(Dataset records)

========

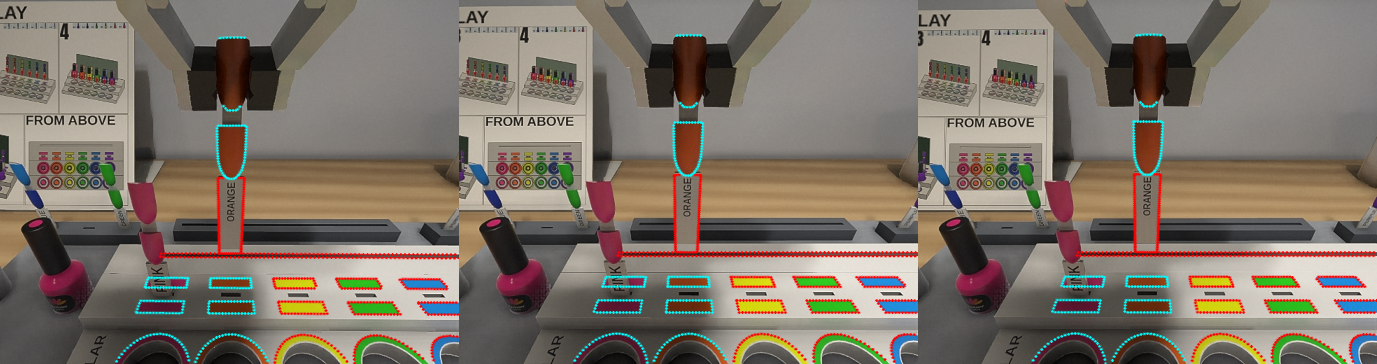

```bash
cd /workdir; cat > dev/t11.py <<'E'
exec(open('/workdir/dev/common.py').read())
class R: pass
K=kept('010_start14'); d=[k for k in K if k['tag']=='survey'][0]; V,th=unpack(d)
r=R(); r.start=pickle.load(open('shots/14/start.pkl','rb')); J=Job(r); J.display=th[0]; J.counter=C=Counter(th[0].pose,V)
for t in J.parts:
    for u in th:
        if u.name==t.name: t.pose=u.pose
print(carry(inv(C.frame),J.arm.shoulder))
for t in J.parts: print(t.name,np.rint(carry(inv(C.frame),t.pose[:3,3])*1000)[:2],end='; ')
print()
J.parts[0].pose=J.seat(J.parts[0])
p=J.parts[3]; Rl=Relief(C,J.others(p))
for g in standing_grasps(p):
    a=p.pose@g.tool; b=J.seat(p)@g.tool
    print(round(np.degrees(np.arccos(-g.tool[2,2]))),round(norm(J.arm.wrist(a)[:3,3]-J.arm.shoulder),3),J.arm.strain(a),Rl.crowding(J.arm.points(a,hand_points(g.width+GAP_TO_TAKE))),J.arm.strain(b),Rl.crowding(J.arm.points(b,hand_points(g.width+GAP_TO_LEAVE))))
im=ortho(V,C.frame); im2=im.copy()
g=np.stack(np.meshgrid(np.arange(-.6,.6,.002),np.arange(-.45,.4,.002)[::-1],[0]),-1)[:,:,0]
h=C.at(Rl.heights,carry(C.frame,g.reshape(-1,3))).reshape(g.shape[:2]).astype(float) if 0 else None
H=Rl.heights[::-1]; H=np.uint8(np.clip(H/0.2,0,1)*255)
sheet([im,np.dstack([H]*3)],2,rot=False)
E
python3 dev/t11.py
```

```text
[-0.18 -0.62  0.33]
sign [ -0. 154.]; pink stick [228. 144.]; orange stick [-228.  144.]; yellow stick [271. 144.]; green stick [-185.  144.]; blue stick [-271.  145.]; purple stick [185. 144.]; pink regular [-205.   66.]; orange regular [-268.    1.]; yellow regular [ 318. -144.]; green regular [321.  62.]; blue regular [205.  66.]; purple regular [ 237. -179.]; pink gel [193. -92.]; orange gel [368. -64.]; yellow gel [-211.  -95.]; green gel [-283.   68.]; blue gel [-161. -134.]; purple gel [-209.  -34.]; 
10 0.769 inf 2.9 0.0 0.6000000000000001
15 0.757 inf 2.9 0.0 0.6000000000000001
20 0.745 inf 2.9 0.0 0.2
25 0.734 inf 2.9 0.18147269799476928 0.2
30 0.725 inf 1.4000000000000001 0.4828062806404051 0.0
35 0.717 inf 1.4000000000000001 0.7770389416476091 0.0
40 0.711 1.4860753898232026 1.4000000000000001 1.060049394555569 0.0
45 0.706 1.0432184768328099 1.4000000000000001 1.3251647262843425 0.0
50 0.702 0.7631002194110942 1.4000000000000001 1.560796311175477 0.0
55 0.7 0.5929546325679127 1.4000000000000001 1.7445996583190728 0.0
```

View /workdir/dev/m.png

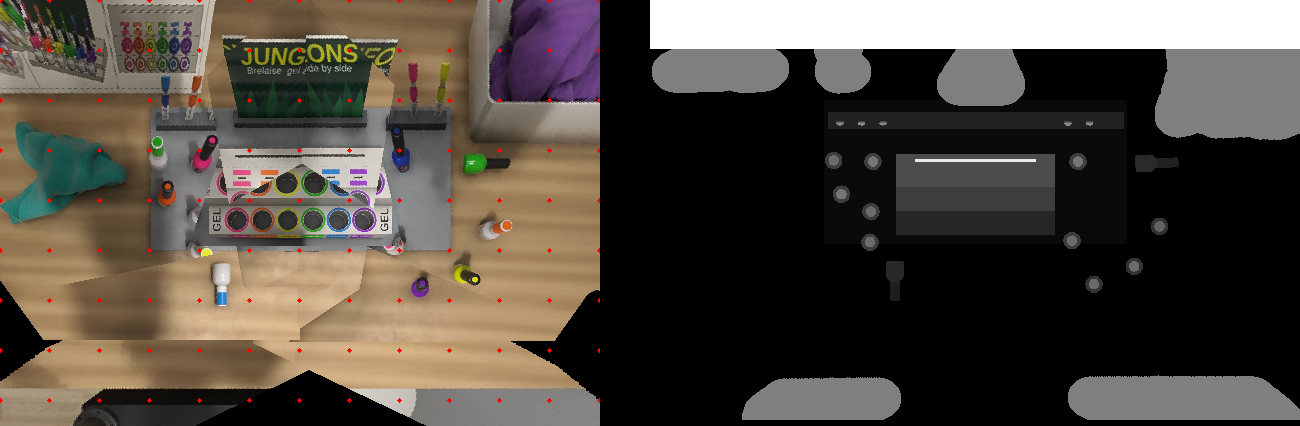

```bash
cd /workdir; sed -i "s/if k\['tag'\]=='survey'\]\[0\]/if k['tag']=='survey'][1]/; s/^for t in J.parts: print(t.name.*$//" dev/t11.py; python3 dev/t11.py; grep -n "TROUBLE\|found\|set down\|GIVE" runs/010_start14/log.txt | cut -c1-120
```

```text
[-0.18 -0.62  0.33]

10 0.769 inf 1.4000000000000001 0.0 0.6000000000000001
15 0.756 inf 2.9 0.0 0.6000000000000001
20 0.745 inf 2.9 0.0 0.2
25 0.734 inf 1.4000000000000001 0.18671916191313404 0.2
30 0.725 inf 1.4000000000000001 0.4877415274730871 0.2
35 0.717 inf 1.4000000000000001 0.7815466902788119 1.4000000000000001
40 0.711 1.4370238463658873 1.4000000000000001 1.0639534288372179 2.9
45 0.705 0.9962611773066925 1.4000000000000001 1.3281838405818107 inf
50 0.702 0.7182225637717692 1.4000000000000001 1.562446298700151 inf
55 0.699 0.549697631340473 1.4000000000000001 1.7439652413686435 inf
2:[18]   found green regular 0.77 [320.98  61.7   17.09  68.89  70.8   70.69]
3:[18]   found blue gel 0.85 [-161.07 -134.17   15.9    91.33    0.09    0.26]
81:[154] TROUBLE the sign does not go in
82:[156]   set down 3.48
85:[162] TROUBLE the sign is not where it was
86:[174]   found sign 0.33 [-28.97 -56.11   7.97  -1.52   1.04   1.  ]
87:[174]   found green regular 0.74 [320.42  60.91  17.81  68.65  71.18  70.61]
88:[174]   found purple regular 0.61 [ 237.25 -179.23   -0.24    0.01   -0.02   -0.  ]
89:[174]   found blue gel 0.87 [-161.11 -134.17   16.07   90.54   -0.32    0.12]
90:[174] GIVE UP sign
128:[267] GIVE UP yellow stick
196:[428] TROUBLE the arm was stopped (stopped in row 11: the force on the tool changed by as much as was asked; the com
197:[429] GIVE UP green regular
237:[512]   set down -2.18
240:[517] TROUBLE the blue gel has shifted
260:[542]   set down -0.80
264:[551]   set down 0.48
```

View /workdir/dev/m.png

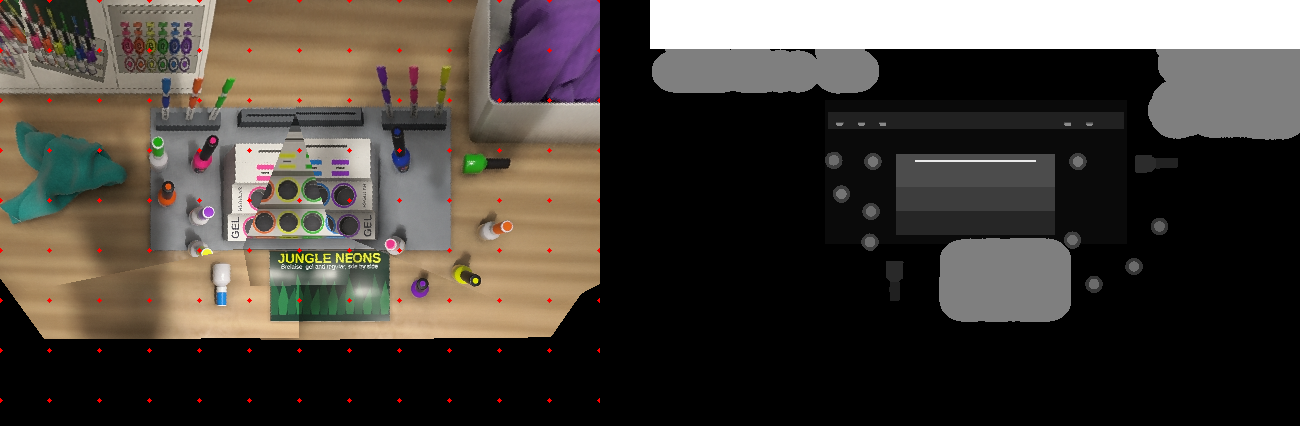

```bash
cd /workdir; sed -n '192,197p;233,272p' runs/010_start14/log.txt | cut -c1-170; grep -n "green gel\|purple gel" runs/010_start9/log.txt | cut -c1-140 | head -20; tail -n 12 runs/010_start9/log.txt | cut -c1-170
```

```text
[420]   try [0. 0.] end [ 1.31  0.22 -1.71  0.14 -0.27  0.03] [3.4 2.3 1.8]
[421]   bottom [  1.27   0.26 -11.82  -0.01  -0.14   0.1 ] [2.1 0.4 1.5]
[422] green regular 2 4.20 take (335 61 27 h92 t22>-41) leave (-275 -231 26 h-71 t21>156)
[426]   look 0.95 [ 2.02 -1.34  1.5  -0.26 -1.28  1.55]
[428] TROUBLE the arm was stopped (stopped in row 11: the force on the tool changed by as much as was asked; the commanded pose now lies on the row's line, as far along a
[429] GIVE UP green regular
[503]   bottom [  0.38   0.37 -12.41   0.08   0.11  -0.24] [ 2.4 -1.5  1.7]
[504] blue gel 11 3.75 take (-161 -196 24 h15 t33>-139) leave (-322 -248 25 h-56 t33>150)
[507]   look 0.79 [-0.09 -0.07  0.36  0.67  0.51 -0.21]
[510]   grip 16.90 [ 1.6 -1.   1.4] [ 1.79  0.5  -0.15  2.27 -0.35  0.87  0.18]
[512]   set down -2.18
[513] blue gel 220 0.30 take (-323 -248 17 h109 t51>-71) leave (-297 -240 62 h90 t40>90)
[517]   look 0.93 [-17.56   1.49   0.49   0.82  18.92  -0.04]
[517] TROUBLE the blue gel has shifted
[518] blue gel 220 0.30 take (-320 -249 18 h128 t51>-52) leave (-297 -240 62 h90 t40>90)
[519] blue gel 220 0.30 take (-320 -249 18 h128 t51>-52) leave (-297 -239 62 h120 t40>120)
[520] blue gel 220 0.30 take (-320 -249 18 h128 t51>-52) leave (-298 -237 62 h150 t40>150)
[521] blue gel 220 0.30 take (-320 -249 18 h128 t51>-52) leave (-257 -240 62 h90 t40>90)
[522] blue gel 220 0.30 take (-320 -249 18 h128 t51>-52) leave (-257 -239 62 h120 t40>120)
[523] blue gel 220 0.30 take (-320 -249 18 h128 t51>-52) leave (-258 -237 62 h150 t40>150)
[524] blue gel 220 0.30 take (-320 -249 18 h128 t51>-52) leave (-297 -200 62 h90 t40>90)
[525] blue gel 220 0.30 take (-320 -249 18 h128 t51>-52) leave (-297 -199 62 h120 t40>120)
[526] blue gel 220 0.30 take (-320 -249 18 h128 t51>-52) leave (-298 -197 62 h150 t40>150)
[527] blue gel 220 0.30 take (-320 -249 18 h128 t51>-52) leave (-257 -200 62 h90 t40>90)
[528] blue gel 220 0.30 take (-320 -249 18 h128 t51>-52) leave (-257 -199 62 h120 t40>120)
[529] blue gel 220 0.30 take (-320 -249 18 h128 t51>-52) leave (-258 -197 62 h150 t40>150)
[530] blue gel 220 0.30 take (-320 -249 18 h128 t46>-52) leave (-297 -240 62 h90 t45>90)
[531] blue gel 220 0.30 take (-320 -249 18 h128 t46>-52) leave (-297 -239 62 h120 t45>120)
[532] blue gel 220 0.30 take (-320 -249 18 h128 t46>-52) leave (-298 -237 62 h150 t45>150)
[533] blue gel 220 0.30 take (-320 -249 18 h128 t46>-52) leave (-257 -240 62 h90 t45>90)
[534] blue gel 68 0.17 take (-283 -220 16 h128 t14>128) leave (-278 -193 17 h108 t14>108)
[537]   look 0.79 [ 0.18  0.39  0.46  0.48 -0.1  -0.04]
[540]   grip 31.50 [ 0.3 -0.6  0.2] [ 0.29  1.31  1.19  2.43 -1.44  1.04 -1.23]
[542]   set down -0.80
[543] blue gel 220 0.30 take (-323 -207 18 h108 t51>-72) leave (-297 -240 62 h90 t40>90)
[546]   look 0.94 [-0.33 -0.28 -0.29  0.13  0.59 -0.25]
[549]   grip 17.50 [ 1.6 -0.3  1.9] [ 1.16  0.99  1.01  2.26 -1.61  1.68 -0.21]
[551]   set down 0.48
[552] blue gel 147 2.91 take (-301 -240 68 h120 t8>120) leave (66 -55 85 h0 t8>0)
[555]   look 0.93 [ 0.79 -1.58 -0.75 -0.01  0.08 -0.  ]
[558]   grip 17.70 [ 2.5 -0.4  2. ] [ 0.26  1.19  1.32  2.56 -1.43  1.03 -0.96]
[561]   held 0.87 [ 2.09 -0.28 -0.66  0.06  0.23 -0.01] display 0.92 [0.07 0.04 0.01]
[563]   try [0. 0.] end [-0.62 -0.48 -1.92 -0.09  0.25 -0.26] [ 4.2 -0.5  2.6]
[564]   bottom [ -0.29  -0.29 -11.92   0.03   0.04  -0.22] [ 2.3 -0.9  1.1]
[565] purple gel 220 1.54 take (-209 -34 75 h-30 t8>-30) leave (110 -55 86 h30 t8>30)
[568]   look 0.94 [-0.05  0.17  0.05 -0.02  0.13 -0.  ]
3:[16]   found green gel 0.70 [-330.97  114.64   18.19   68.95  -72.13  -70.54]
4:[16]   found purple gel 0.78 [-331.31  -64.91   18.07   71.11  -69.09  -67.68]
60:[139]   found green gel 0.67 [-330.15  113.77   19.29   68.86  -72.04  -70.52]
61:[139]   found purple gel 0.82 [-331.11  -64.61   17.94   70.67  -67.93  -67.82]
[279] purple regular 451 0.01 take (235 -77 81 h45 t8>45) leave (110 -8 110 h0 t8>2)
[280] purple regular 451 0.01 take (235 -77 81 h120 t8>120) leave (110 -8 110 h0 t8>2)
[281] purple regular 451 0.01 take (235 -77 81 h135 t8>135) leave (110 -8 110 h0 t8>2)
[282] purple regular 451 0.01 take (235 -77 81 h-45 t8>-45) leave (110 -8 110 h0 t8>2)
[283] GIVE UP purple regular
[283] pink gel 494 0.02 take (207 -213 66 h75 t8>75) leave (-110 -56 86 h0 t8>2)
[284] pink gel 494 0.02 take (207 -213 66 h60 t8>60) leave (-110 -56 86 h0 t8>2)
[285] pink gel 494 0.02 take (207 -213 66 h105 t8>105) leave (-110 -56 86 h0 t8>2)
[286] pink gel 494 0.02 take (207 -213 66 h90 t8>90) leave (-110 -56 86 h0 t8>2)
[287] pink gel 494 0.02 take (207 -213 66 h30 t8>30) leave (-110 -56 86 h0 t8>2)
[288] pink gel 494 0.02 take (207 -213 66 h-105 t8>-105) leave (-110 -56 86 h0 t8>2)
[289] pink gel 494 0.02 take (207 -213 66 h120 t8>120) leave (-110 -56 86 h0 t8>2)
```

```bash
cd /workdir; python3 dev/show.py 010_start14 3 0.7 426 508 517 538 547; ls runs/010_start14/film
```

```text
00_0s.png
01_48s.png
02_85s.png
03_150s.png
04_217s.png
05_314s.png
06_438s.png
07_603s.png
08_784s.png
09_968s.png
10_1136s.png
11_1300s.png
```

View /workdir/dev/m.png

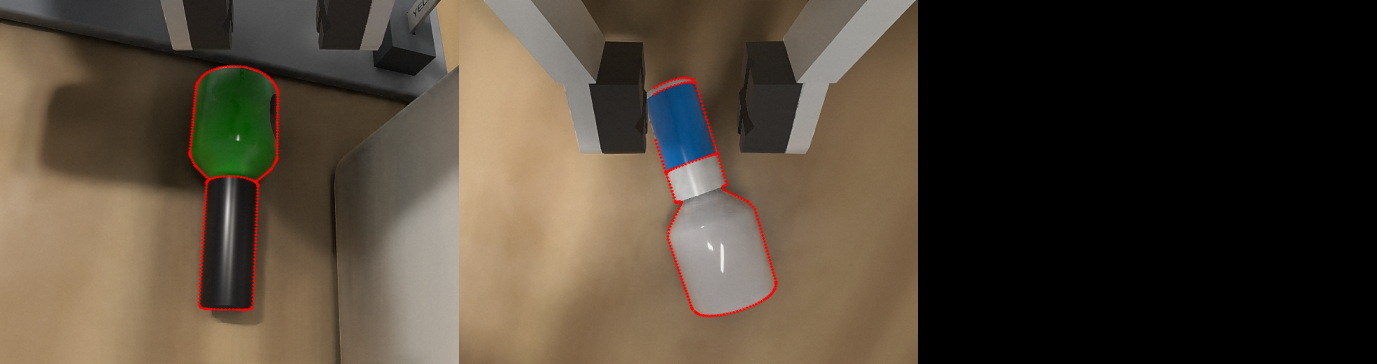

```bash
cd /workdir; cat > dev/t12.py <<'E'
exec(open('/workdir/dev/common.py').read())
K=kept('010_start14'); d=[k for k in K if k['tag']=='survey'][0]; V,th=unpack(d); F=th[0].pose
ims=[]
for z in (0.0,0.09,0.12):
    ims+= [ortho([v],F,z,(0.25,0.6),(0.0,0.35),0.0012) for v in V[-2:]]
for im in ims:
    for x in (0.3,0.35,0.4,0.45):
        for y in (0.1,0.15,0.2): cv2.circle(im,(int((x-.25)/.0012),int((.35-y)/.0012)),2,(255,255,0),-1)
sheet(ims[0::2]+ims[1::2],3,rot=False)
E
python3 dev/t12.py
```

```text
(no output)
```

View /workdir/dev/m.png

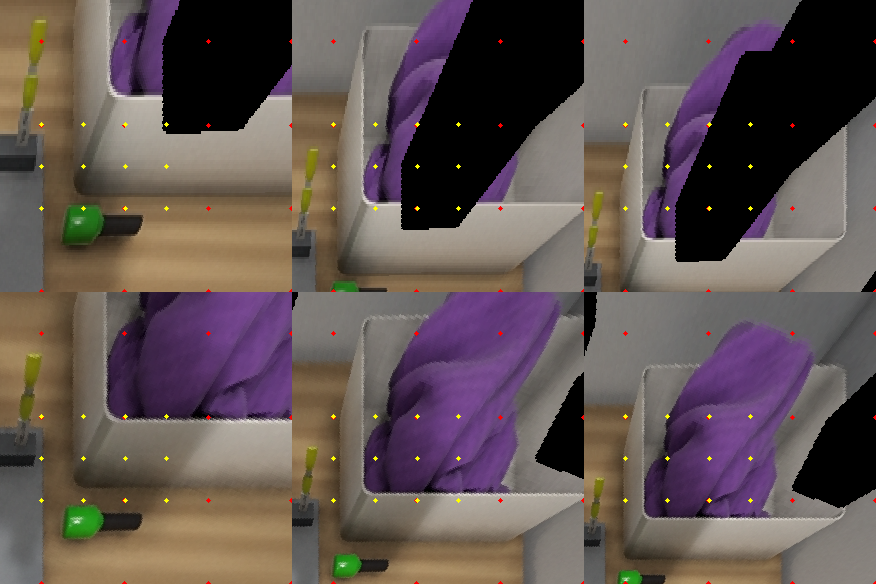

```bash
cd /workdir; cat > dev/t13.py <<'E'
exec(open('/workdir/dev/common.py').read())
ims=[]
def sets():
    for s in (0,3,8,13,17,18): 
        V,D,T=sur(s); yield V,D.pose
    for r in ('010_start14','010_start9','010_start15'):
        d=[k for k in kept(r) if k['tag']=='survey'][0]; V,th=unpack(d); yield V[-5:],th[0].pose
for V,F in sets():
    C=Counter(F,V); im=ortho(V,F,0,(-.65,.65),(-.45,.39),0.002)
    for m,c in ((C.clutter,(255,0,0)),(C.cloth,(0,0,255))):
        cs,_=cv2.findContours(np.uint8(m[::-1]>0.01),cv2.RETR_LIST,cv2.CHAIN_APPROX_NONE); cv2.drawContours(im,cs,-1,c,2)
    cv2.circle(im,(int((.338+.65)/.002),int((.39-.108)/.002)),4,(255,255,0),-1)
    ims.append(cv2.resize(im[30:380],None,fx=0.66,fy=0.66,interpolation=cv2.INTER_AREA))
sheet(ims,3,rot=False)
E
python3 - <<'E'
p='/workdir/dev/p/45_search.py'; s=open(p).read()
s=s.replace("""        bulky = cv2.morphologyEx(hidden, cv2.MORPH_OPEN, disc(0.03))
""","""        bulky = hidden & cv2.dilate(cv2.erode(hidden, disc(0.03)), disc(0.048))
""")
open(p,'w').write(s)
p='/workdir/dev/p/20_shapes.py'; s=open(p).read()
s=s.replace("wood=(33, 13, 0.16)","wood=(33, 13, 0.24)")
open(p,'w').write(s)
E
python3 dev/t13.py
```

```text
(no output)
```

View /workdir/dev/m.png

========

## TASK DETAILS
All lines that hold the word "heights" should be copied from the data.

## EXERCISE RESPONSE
h=C.at(Rl.heights,carry(C.frame,g.reshape(-1,3))).reshape(g.shape[:2]).astype(float) if 0 else None
H=Rl.heights[::-1]; H=np.uint8(np.clip(H/0.2,0,1)*255)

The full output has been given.